The model, which seeks to optimize fleet sizes for single-passenger automated electric vehicles, also found that vehicle-relocation efforts could also cut the number of required charging stations in half.
Nationwide, United States
Joint Fleet Sizing and Charging System Planning for Autonomous Electric Vehicles
Summary Information
Autonomous vehicles are expected to significantly alter the way that cities approach transportation. Because they do not require an operator, they would likely be significantly cheaper to run, but more expensive to purchase. They are also anticipated to provide significant benefits in efficiency and emissions reduction, both of which may be magnified by also converting from conventional to electric engines. Such Automated Electric Vehicles (AEVs) would even be able to route themselves to charging stations, allowing for still more efficient operations.
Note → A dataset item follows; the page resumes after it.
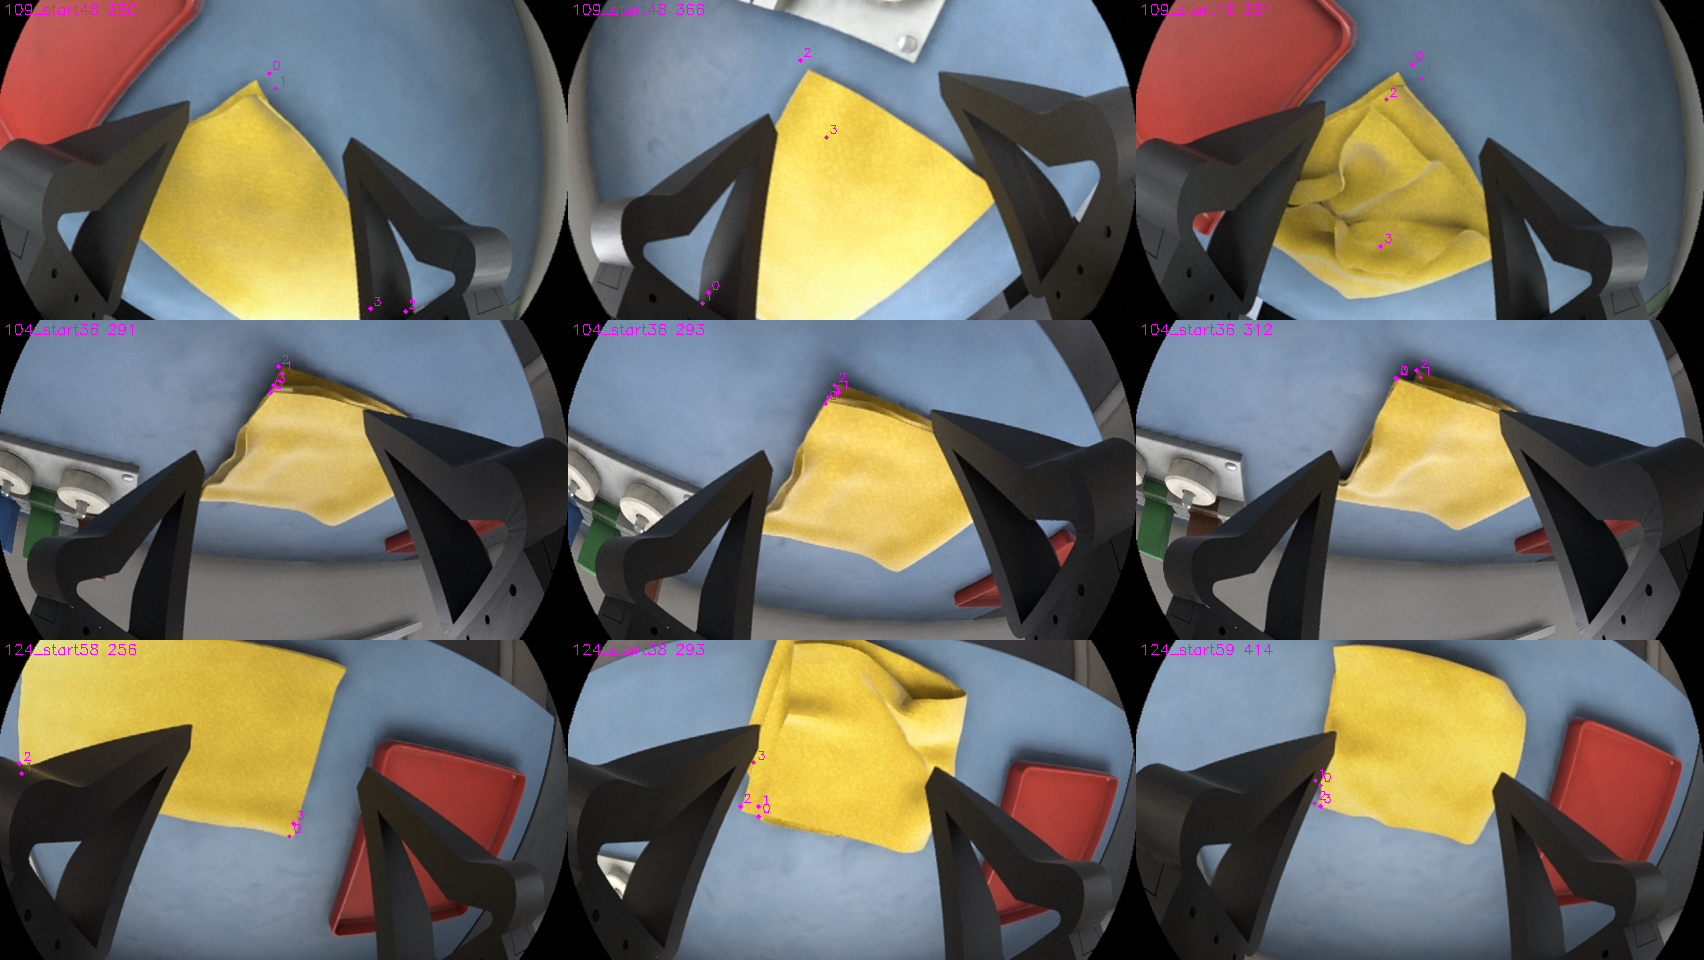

While such technology is still a significant distance from being actualized on a meaningful scale, it is possible to consider and proactively address some key business model concerns. This paper, funded by the US Department of Energy Vehicle Technologies Office, seeks to define a fleet-sizing algorithm and to understand optimal charging-system planning.
By optimizing both of these factors, an AEV-based system can minimize the down-time of waiting for vehicles to adequately charge and return to their route, as well as avoiding unnecessary fleet expenditures for redundant vehicles.
The researchers created a network model and performed a mathematical analysis to understand how theoretical AEVs would behave given certain environmental parameters. This knowledge was then applied to a case study with a 25-node network and approximately 15,000 trips per day. Three benchmarks were used for comparison to evaluate the efficacy of the researchers' proposed strategy: MinTime, where AEVs always chose the most direct routes to their destinations, MinOperations, where AEVs chose the route that minimized the operation cost, and NoRelocation, where vehicles were not relocated by an operator throughout the day.
The analysis found that a total of 2,500 AEVs and 300 chargers were needed to meet the demand of 15,000 trips per day. This means that each AEV can complete 6 rides and each charger can fuel 8 AEVs on average.
The analysts' proposed model is the most beneficial for both passenger and goods transportation. It reduced investment costs by 4.4 percent for passenger transportation and 8.8 percent for goods transportation.
The MinTime strategy, because it disregards operational costs, caused an increase in total costs of up to 8.1 percent, depending on how dominant of a cost factor electricity was. However, the model found planning results similar to those of MinOperation.
MinOperation performed overall similarly to the analysts' proposed model, with similar operational costs. However, the analysts' model has an up-front investment cost that is approximately 5 percent lower than the MinOperation model.
Analysis of the NoRelocation model found that services that did not relocate AEVs over the course of the day required approximately 26.5 percent more vehicles in their fleets. At the same time, the number of required chargers nearly doubled, representing an investment cost that is approximately 41 percent higher than the optimized model.